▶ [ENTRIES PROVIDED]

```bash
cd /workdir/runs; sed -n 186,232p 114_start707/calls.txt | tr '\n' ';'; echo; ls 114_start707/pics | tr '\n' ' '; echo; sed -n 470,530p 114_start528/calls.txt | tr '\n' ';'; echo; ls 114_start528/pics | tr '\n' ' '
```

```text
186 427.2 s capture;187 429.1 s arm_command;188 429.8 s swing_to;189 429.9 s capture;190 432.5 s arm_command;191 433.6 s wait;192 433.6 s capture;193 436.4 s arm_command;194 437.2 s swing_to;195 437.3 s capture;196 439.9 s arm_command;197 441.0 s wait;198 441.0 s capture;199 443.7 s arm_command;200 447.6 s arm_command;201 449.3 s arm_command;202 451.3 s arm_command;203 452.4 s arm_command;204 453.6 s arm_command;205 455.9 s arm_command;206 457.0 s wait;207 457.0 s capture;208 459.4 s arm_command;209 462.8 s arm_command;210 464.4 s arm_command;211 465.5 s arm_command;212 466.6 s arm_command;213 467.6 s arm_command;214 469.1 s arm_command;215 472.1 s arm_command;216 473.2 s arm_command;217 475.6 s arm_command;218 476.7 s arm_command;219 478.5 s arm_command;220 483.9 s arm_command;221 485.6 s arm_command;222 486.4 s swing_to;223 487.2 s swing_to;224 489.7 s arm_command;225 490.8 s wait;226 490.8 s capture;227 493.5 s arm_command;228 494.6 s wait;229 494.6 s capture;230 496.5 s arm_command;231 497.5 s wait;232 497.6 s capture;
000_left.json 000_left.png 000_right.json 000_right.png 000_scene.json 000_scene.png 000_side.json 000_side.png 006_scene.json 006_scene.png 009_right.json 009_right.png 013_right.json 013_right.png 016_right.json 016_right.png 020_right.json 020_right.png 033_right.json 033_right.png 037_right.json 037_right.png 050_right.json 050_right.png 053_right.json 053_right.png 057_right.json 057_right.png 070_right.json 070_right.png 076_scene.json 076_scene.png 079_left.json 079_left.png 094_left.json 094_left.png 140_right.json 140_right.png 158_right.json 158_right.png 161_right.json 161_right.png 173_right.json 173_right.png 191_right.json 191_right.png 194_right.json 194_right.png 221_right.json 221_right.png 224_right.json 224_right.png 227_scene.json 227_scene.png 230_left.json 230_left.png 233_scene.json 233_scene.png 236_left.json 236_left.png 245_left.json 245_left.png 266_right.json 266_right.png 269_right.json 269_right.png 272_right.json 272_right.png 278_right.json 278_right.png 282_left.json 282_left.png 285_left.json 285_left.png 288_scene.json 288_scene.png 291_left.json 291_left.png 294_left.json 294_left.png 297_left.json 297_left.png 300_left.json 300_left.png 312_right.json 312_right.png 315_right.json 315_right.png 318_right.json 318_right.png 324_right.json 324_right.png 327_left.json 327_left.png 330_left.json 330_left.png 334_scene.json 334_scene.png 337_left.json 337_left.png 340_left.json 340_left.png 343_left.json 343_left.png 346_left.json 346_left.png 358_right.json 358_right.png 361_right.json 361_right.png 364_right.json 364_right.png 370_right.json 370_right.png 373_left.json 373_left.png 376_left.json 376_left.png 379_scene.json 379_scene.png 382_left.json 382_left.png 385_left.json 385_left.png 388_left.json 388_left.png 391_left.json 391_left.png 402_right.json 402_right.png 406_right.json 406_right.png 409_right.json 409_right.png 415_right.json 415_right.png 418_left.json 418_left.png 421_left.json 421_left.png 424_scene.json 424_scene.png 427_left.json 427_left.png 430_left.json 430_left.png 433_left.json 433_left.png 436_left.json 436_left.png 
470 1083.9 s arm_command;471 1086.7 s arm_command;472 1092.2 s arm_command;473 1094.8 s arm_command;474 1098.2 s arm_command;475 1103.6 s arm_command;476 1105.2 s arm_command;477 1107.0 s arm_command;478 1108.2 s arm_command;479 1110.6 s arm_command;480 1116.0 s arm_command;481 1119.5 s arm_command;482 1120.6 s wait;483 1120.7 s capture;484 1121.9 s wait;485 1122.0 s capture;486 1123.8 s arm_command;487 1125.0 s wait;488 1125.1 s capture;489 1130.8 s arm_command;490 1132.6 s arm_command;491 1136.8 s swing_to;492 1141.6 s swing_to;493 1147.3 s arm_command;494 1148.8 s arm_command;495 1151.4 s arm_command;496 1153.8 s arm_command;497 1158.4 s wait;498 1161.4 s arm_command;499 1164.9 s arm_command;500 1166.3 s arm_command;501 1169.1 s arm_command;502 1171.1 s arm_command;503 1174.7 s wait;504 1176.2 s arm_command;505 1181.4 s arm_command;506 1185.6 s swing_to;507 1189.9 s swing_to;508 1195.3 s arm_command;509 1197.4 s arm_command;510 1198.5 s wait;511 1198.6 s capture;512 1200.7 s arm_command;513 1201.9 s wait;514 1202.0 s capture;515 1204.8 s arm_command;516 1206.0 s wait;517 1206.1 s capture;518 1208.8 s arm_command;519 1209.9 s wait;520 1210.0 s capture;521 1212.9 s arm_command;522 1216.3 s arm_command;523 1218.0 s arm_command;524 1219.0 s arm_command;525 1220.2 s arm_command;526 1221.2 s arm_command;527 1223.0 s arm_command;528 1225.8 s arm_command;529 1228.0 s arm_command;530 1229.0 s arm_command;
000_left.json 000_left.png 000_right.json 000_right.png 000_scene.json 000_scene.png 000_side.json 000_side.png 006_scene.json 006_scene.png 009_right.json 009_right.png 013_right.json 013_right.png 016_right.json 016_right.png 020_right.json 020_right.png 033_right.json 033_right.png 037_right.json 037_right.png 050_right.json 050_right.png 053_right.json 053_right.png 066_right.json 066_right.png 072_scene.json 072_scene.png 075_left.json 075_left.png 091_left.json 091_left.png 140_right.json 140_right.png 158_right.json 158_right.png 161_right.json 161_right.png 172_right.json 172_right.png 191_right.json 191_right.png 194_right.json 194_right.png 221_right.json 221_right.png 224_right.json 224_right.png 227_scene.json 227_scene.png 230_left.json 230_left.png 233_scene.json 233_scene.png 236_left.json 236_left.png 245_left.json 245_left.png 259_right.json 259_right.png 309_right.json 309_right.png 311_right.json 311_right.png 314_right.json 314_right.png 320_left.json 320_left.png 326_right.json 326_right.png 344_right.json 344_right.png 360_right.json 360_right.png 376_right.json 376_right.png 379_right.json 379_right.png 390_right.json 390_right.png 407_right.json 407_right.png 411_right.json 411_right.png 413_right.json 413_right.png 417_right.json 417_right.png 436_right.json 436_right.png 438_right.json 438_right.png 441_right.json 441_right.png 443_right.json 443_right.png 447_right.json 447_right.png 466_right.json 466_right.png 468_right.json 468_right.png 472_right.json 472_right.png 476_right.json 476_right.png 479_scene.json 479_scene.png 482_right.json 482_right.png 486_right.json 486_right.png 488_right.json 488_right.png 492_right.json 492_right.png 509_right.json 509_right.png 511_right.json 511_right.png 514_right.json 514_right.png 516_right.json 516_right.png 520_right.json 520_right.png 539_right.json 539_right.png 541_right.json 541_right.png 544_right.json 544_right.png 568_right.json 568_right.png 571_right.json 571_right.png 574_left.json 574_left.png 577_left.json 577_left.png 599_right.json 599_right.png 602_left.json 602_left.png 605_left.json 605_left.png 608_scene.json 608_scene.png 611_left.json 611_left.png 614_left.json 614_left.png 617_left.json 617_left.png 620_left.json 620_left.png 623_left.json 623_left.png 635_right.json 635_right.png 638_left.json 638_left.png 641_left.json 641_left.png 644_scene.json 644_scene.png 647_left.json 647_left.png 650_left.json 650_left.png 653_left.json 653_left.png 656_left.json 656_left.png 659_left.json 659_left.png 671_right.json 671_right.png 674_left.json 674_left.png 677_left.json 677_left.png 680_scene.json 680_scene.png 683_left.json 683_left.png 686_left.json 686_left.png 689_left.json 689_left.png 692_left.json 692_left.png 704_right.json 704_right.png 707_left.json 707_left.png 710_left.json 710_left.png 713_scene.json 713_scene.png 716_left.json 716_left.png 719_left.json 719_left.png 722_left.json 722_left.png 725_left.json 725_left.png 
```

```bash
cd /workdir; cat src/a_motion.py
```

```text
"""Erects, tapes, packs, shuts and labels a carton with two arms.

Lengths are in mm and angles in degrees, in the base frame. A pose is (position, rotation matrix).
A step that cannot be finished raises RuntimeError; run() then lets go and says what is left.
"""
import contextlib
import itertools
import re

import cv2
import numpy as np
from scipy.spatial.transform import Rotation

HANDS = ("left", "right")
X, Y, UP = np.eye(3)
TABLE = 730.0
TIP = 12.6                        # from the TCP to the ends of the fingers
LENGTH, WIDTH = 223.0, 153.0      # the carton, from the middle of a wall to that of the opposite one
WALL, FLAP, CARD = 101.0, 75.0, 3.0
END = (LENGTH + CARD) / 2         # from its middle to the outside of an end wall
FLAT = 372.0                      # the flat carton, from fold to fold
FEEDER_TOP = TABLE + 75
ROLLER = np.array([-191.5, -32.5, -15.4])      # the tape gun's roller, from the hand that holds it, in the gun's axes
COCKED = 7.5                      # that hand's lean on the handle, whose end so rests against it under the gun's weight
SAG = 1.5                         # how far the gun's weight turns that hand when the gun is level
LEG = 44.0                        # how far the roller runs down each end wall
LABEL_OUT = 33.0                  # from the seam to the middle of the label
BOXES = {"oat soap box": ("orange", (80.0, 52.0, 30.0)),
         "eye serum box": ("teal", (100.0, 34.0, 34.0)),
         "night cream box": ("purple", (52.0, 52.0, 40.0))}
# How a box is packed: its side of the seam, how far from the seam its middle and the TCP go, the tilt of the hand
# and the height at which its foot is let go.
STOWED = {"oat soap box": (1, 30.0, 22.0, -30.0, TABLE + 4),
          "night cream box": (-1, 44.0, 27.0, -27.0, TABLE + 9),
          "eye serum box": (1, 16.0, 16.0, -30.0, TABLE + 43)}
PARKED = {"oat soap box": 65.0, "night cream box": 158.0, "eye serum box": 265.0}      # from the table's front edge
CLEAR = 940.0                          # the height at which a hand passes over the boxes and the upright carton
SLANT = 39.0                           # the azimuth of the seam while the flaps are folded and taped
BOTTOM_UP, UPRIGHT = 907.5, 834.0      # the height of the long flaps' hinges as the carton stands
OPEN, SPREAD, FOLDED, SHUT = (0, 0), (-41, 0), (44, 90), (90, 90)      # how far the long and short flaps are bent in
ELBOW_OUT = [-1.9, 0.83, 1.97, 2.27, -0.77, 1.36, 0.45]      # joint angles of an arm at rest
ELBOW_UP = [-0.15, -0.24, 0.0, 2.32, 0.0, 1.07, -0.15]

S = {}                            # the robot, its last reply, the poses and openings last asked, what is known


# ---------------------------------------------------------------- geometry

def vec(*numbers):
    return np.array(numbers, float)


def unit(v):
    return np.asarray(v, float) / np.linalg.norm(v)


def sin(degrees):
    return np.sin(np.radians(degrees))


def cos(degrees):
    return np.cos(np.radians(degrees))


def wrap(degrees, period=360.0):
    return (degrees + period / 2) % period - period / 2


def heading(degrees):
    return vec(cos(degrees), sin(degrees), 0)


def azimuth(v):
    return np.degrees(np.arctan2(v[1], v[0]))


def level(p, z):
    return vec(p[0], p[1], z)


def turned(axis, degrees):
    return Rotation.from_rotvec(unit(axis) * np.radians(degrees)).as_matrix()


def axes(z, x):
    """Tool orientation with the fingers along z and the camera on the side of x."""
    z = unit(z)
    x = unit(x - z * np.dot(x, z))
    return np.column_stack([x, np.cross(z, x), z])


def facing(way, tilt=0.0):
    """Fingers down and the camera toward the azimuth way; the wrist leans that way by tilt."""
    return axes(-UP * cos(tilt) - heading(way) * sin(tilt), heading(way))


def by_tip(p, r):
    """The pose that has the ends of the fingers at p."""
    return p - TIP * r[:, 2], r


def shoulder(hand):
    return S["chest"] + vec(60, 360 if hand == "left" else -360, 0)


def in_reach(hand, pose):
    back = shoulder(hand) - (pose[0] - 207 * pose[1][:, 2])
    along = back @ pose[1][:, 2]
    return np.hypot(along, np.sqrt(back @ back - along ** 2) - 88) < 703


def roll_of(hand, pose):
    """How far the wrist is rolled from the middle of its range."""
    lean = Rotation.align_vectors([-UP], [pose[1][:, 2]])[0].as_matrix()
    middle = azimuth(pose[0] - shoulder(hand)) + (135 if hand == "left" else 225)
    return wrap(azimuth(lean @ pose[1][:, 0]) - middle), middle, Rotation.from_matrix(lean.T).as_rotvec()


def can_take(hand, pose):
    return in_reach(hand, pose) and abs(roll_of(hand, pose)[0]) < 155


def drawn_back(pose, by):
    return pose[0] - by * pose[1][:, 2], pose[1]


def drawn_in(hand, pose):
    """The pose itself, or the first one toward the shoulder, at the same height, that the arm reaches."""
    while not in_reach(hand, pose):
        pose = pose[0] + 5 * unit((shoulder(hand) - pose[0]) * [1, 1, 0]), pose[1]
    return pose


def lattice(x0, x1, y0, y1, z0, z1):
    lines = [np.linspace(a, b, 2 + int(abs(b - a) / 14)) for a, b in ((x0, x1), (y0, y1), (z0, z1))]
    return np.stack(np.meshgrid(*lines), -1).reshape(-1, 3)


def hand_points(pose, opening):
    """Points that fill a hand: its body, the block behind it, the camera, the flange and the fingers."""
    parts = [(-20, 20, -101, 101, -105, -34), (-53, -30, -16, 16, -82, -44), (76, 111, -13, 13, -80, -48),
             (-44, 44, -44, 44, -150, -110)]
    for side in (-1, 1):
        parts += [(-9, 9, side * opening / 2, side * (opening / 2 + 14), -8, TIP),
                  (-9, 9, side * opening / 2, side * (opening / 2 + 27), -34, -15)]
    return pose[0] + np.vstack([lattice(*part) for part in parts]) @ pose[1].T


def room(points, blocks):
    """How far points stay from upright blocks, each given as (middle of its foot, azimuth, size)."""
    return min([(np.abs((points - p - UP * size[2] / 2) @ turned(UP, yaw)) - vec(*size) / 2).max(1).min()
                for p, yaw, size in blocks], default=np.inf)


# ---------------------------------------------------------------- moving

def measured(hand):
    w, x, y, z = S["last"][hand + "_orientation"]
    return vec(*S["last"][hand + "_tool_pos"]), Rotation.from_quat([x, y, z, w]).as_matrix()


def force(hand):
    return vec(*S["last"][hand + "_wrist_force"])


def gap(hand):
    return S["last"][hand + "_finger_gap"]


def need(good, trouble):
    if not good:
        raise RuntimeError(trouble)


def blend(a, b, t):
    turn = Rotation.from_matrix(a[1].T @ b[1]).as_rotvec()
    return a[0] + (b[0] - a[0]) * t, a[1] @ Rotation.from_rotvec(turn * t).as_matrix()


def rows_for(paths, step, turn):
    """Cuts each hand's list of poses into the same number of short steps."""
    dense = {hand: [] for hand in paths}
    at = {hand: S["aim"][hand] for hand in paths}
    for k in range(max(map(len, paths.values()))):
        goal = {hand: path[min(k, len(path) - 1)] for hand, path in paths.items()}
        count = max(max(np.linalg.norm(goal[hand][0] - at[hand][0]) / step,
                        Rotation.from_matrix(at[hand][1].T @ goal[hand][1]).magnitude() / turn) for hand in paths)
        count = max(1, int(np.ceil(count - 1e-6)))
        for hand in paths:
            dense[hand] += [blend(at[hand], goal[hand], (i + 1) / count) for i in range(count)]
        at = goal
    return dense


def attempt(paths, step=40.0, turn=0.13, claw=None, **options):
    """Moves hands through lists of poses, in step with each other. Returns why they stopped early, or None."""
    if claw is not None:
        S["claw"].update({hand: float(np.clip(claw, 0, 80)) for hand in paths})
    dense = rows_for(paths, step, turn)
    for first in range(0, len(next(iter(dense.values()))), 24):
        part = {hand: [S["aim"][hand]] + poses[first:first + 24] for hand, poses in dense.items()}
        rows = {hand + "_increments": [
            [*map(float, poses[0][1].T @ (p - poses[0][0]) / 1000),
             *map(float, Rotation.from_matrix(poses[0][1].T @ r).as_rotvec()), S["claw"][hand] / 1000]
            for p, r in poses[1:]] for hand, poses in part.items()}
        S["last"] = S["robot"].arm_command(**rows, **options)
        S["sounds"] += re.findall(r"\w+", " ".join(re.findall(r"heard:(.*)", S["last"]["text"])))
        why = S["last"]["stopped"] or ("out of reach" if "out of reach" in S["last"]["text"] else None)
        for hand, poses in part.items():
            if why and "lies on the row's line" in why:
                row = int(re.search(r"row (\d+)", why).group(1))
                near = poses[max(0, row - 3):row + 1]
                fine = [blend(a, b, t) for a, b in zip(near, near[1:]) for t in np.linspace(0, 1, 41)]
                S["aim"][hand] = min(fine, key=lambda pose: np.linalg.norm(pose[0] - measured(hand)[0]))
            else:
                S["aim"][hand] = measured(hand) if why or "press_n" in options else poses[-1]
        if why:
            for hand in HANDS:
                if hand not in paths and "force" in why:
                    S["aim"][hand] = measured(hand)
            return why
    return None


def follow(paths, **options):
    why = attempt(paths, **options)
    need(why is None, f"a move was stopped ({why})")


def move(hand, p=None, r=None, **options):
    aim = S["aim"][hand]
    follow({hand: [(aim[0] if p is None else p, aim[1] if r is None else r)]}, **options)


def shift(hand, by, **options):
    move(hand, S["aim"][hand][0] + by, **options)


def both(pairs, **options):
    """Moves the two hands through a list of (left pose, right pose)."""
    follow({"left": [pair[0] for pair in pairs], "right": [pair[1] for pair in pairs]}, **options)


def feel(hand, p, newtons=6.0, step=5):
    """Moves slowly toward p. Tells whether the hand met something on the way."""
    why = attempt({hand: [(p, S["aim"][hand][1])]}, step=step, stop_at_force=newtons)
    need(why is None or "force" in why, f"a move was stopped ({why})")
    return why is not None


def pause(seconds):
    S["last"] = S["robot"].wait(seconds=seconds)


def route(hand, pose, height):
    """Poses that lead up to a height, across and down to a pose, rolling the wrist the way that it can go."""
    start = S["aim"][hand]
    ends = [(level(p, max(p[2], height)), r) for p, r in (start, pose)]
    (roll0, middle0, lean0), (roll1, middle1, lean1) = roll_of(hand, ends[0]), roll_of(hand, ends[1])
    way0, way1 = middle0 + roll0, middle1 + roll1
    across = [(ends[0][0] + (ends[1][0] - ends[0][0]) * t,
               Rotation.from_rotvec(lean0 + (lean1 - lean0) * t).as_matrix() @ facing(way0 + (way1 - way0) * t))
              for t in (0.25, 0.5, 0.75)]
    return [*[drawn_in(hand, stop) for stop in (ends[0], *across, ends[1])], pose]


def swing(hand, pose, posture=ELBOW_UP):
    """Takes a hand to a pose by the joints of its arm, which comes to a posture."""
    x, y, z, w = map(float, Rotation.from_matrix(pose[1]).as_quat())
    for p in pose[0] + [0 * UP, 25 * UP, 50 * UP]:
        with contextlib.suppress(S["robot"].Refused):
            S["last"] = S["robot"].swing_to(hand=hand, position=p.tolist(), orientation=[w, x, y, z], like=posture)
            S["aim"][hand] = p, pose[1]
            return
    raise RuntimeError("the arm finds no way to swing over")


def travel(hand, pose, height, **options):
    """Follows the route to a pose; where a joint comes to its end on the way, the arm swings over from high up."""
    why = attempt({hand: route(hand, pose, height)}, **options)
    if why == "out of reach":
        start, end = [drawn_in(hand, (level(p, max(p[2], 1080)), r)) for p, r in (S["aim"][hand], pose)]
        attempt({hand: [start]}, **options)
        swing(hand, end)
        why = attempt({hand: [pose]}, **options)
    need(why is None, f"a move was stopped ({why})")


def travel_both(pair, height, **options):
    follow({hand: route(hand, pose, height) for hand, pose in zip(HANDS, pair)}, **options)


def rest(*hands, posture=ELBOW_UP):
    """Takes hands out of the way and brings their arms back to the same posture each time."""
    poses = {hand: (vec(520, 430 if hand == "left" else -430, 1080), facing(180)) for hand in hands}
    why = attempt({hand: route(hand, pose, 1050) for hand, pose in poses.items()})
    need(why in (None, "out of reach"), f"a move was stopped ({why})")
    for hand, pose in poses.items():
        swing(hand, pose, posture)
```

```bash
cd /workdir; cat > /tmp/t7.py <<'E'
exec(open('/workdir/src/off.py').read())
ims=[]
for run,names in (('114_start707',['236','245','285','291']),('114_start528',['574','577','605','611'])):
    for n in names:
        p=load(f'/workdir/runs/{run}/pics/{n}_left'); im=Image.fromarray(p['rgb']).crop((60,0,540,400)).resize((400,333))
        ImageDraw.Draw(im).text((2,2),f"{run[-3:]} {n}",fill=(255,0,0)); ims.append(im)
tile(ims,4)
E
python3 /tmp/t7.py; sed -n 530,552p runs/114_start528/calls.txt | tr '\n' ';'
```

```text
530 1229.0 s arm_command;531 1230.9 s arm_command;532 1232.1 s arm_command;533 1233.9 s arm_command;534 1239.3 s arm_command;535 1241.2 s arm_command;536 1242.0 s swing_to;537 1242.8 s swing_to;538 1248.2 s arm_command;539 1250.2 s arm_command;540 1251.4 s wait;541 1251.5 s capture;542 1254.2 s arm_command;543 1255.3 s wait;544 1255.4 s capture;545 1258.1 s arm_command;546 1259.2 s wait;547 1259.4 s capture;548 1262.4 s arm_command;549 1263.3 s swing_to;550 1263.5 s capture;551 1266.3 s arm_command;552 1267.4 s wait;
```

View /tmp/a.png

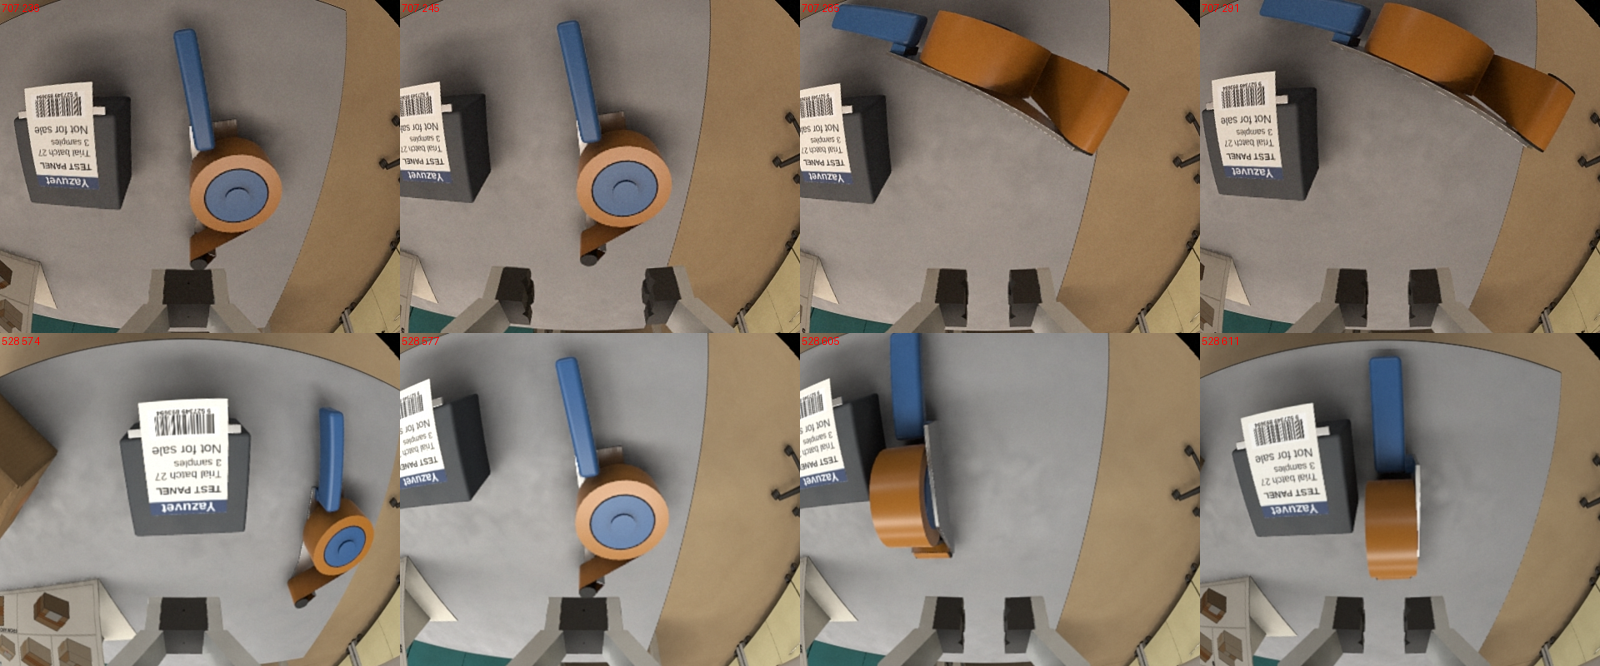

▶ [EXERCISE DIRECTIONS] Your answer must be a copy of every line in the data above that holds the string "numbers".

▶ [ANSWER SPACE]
def vec(*numbers):
    return np.array(numbers, float)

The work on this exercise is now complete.